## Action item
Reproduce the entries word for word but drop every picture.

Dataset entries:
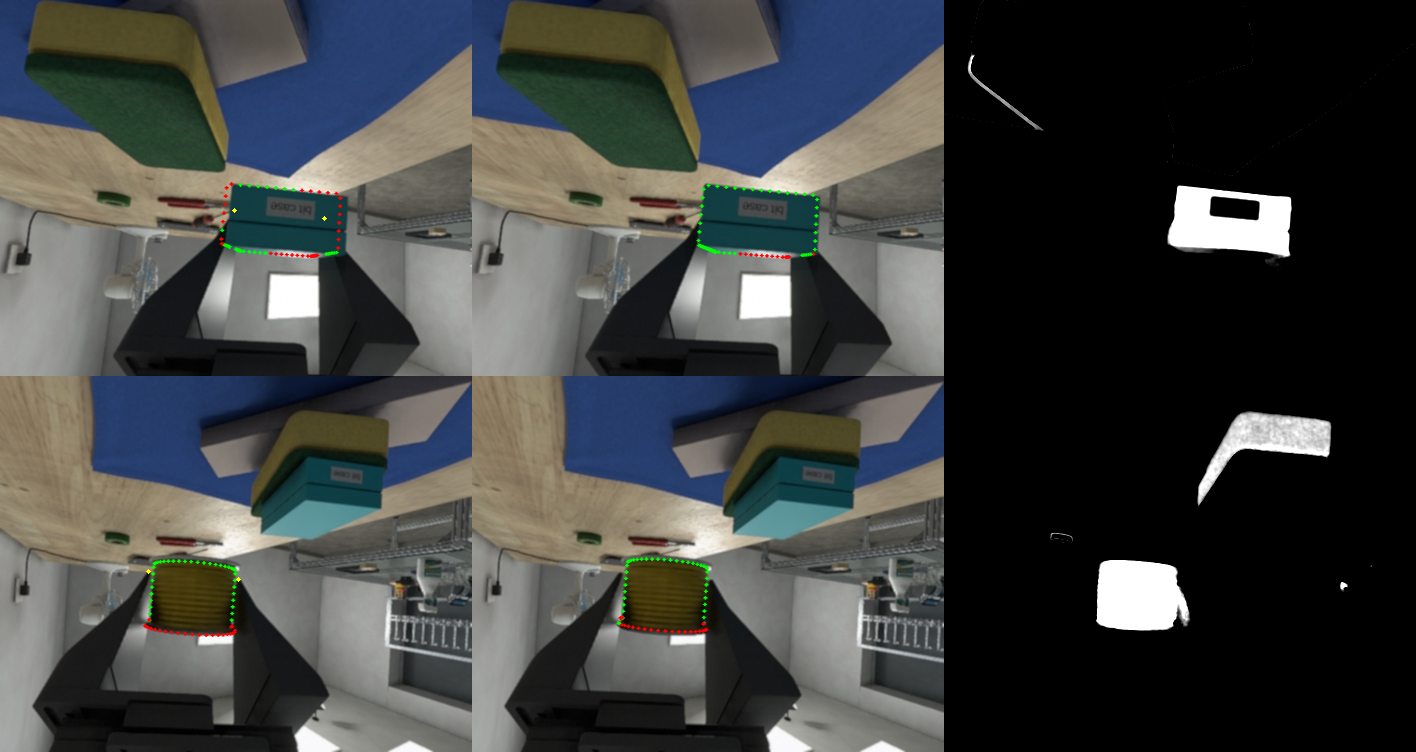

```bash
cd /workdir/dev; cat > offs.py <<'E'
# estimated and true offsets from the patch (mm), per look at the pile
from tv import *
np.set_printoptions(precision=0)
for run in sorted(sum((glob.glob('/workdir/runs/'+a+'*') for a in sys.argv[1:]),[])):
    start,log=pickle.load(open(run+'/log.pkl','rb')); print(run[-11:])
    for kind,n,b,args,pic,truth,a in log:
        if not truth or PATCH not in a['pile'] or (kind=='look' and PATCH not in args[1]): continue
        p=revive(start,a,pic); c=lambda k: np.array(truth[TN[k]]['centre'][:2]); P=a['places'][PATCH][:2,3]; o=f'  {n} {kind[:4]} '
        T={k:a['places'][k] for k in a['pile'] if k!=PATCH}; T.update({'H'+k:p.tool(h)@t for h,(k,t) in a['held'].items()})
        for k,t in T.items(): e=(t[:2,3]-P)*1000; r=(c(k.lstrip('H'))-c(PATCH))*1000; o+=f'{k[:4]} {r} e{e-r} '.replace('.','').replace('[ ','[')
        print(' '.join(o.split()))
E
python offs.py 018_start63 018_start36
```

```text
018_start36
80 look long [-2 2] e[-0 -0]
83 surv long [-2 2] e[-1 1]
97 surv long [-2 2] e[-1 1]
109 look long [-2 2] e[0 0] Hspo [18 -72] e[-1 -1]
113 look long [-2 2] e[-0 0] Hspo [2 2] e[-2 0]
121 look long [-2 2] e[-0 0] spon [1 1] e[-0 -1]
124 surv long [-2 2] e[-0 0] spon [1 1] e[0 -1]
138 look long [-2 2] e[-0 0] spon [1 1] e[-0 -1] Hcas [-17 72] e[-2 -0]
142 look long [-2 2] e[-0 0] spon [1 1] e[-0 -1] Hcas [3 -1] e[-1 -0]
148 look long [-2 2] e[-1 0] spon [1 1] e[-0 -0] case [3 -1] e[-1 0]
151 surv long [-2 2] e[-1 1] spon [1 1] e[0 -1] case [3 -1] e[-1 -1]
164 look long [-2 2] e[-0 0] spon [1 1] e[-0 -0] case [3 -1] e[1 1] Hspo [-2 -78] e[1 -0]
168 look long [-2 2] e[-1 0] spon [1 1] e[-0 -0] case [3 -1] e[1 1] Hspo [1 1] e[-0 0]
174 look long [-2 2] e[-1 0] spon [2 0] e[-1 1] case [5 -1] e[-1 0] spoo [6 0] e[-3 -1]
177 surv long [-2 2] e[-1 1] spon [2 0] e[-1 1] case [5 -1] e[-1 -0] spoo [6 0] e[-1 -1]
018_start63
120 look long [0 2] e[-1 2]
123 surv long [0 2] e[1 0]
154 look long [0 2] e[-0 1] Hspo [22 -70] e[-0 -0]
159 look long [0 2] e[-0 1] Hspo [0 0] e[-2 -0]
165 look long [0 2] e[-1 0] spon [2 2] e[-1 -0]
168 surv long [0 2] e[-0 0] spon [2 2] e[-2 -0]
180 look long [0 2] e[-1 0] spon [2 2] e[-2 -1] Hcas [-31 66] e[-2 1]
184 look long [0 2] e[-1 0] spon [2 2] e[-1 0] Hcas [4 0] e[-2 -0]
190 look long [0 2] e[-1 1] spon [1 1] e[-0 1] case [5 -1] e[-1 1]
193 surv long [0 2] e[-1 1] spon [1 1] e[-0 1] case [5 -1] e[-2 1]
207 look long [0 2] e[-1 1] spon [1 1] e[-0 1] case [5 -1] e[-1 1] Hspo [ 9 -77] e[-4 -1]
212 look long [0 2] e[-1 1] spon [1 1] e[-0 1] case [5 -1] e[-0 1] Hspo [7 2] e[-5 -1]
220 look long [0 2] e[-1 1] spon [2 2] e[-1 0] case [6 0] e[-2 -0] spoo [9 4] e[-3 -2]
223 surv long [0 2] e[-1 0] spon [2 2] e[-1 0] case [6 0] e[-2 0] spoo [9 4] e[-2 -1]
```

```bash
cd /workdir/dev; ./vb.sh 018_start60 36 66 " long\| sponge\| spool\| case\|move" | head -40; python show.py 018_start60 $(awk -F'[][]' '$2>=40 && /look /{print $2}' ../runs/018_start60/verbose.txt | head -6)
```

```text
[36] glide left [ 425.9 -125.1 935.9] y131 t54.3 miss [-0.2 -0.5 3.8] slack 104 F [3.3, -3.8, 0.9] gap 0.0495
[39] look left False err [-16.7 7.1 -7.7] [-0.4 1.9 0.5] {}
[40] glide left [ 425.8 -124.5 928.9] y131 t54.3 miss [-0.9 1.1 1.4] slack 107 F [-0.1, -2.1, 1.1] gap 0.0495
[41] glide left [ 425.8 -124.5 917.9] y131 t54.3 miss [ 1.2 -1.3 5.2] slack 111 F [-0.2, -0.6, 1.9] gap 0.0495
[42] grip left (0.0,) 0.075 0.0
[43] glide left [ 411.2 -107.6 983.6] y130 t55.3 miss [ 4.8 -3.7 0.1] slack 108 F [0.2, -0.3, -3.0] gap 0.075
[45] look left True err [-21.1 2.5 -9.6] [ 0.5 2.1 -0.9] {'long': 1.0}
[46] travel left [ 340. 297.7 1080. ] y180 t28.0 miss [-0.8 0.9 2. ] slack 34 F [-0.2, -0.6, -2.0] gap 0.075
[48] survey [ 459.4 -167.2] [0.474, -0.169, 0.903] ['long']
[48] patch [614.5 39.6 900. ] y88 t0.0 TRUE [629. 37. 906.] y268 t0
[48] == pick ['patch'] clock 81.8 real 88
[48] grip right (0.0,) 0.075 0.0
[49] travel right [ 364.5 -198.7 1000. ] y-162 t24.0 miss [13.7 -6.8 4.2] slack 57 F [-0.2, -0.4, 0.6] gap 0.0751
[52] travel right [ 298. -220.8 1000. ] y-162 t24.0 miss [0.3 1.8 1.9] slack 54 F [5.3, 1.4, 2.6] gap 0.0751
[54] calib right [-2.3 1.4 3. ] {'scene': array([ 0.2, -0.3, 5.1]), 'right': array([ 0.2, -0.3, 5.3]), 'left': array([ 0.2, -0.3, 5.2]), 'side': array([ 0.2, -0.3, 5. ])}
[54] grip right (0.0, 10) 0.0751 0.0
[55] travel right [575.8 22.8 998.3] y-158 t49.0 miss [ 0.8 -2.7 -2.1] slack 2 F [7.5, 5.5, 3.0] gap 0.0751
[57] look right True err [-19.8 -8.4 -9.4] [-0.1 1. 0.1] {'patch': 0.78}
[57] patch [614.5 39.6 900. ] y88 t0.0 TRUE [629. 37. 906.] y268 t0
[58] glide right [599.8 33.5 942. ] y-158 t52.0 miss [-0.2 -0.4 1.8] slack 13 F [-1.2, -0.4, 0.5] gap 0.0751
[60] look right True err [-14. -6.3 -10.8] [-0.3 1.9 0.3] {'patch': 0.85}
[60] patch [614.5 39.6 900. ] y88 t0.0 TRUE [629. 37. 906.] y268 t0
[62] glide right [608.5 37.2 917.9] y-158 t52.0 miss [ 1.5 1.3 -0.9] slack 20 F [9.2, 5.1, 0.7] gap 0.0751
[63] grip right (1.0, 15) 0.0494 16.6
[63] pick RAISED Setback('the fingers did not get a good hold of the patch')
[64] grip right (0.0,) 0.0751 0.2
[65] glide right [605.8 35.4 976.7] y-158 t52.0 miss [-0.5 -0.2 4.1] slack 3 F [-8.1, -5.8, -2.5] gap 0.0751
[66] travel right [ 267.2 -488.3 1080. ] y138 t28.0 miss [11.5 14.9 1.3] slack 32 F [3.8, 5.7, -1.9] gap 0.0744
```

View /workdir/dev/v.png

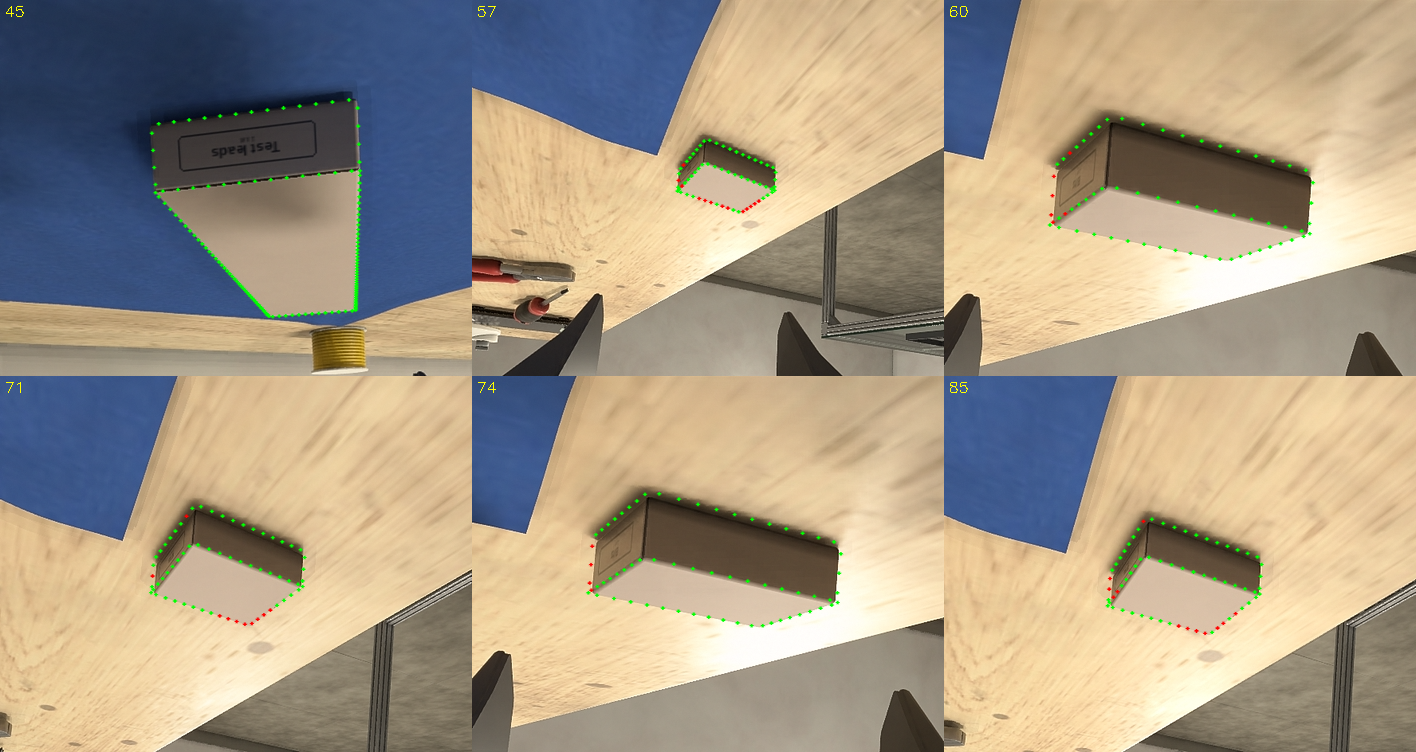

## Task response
```bash
cd /workdir/dev; cat > offs.py <<'E'
# estimated and true offsets from the patch (mm), per look at the pile
from tv import *
np.set_printoptions(precision=0)
for run in sorted(sum((glob.glob('/workdir/runs/'+a+'*') for a in sys.argv[1:]),[])):
    start,log=pickle.load(open(run+'/log.pkl','rb')); print(run[-11:])
    for kind,n,b,args,pic,truth,a in log:
        if not truth or PATCH not in a['pile'] or (kind=='look' and PATCH not in args[1]): continue
        p=revive(start,a,pic); c=lambda k: np.array(truth[TN[k]]['centre'][:2]); P=a['places'][PATCH][:2,3]; o=f'  {n} {kind[:4]} '
        T={k:a['places'][k] for k in a['pile'] if k!=PATCH}; T.update({'H'+k:p.tool(h)@t for h,(k,t) in a['held'].items()})
        for k,t in T.items(): e=(t[:2,3]-P)*1000; r=(c(k.lstrip('H'))-c(PATCH))*1000; o+=f'{k[:4]} {r} e{e-r} '.replace('.','').replace('[ ','[')
        print(' '.join(o.split()))
E
python offs.py 018_start63 018_start36
```

```text
018_start36
80 look long [-2 2] e[-0 -0]
83 surv long [-2 2] e[-1 1]
97 surv long [-2 2] e[-1 1]
109 look long [-2 2] e[0 0] Hspo [18 -72] e[-1 -1]
113 look long [-2 2] e[-0 0] Hspo [2 2] e[-2 0]
121 look long [-2 2] e[-0 0] spon [1 1] e[-0 -1]
124 surv long [-2 2] e[-0 0] spon [1 1] e[0 -1]
138 look long [-2 2] e[-0 0] spon [1 1] e[-0 -1] Hcas [-17 72] e[-2 -0]
142 look long [-2 2] e[-0 0] spon [1 1] e[-0 -1] Hcas [3 -1] e[-1 -0]
148 look long [-2 2] e[-1 0] spon [1 1] e[-0 -0] case [3 -1] e[-1 0]
151 surv long [-2 2] e[-1 1] spon [1 1] e[0 -1] case [3 -1] e[-1 -1]
164 look long [-2 2] e[-0 0] spon [1 1] e[-0 -0] case [3 -1] e[1 1] Hspo [-2 -78] e[1 -0]
168 look long [-2 2] e[-1 0] spon [1 1] e[-0 -0] case [3 -1] e[1 1] Hspo [1 1] e[-0 0]
174 look long [-2 2] e[-1 0] spon [2 0] e[-1 1] case [5 -1] e[-1 0] spoo [6 0] e[-3 -1]
177 surv long [-2 2] e[-1 1] spon [2 0] e[-1 1] case [5 -1] e[-1 -0] spoo [6 0] e[-1 -1]
018_start63
120 look long [0 2] e[-1 2]
123 surv long [0 2] e[1 0]
154 look long [0 2] e[-0 1] Hspo [22 -70] e[-0 -0]
159 look long [0 2] e[-0 1] Hspo [0 0] e[-2 -0]
165 look long [0 2] e[-1 0] spon [2 2] e[-1 -0]
168 surv long [0 2] e[-0 0] spon [2 2] e[-2 -0]
180 look long [0 2] e[-1 0] spon [2 2] e[-2 -1] Hcas [-31 66] e[-2 1]
184 look long [0 2] e[-1 0] spon [2 2] e[-1 0] Hcas [4 0] e[-2 -0]
190 look long [0 2] e[-1 1] spon [1 1] e[-0 1] case [5 -1] e[-1 1]
193 surv long [0 2] e[-1 1] spon [1 1] e[-0 1] case [5 -1] e[-2 1]
207 look long [0 2] e[-1 1] spon [1 1] e[-0 1] case [5 -1] e[-1 1] Hspo [ 9 -77] e[-4 -1]
212 look long [0 2] e[-1 1] spon [1 1] e[-0 1] case [5 -1] e[-0 1] Hspo [7 2] e[-5 -1]
220 look long [0 2] e[-1 1] spon [2 2] e[-1 0] case [6 0] e[-2 -0] spoo [9 4] e[-3 -2]
223 surv long [0 2] e[-1 0] spon [2 2] e[-1 0] case [6 0] e[-2 0] spoo [9 4] e[-2 -1]
```

```bash
cd /workdir/dev; ./vb.sh 018_start60 36 66 " long\| sponge\| spool\| case\|move" | head -40; python show.py 018_start60 $(awk -F'[][]' '$2>=40 && /look /{print $2}' ../runs/018_start60/verbose.txt | head -6)
```

```text
[36] glide left [ 425.9 -125.1 935.9] y131 t54.3 miss [-0.2 -0.5 3.8] slack 104 F [3.3, -3.8, 0.9] gap 0.0495
[39] look left False err [-16.7 7.1 -7.7] [-0.4 1.9 0.5] {}
[40] glide left [ 425.8 -124.5 928.9] y131 t54.3 miss [-0.9 1.1 1.4] slack 107 F [-0.1, -2.1, 1.1] gap 0.0495
[41] glide left [ 425.8 -124.5 917.9] y131 t54.3 miss [ 1.2 -1.3 5.2] slack 111 F [-0.2, -0.6, 1.9] gap 0.0495
[42] grip left (0.0,) 0.075 0.0
[43] glide left [ 411.2 -107.6 983.6] y130 t55.3 miss [ 4.8 -3.7 0.1] slack 108 F [0.2, -0.3, -3.0] gap 0.075
[45] look left True err [-21.1 2.5 -9.6] [ 0.5 2.1 -0.9] {'long': 1.0}
[46] travel left [ 340. 297.7 1080. ] y180 t28.0 miss [-0.8 0.9 2. ] slack 34 F [-0.2, -0.6, -2.0] gap 0.075
[48] survey [ 459.4 -167.2] [0.474, -0.169, 0.903] ['long']
[48] patch [614.5 39.6 900. ] y88 t0.0 TRUE [629. 37. 906.] y268 t0
[48] == pick ['patch'] clock 81.8 real 88
[48] grip right (0.0,) 0.075 0.0
[49] travel right [ 364.5 -198.7 1000. ] y-162 t24.0 miss [13.7 -6.8 4.2] slack 57 F [-0.2, -0.4, 0.6] gap 0.0751
[52] travel right [ 298. -220.8 1000. ] y-162 t24.0 miss [0.3 1.8 1.9] slack 54 F [5.3, 1.4, 2.6] gap 0.0751
[54] calib right [-2.3 1.4 3. ] {'scene': array([ 0.2, -0.3, 5.1]), 'right': array([ 0.2, -0.3, 5.3]), 'left': array([ 0.2, -0.3, 5.2]), 'side': array([ 0.2, -0.3, 5. ])}
[54] grip right (0.0, 10) 0.0751 0.0
[55] travel right [575.8 22.8 998.3] y-158 t49.0 miss [ 0.8 -2.7 -2.1] slack 2 F [7.5, 5.5, 3.0] gap 0.0751
[57] look right True err [-19.8 -8.4 -9.4] [-0.1 1. 0.1] {'patch': 0.78}
[57] patch [614.5 39.6 900. ] y88 t0.0 TRUE [629. 37. 906.] y268 t0
[58] glide right [599.8 33.5 942. ] y-158 t52.0 miss [-0.2 -0.4 1.8] slack 13 F [-1.2, -0.4, 0.5] gap 0.0751
[60] look right True err [-14. -6.3 -10.8] [-0.3 1.9 0.3] {'patch': 0.85}
[60] patch [614.5 39.6 900. ] y88 t0.0 TRUE [629. 37. 906.] y268 t0
[62] glide right [608.5 37.2 917.9] y-158 t52.0 miss [ 1.5 1.3 -0.9] slack 20 F [9.2, 5.1, 0.7] gap 0.0751
[63] grip right (1.0, 15) 0.0494 16.6
[63] pick RAISED Setback('the fingers did not get a good hold of the patch')
[64] grip right (0.0,) 0.0751 0.2
[65] glide right [605.8 35.4 976.7] y-158 t52.0 miss [-0.5 -0.2 4.1] slack 3 F [-8.1, -5.8, -2.5] gap 0.0751
[66] travel right [ 267.2 -488.3 1080. ] y138 t28.0 miss [11.5 14.9 1.3] slack 32 F [3.8, 5.7, -1.9] gap 0.0744
```

View /workdir/dev/v.png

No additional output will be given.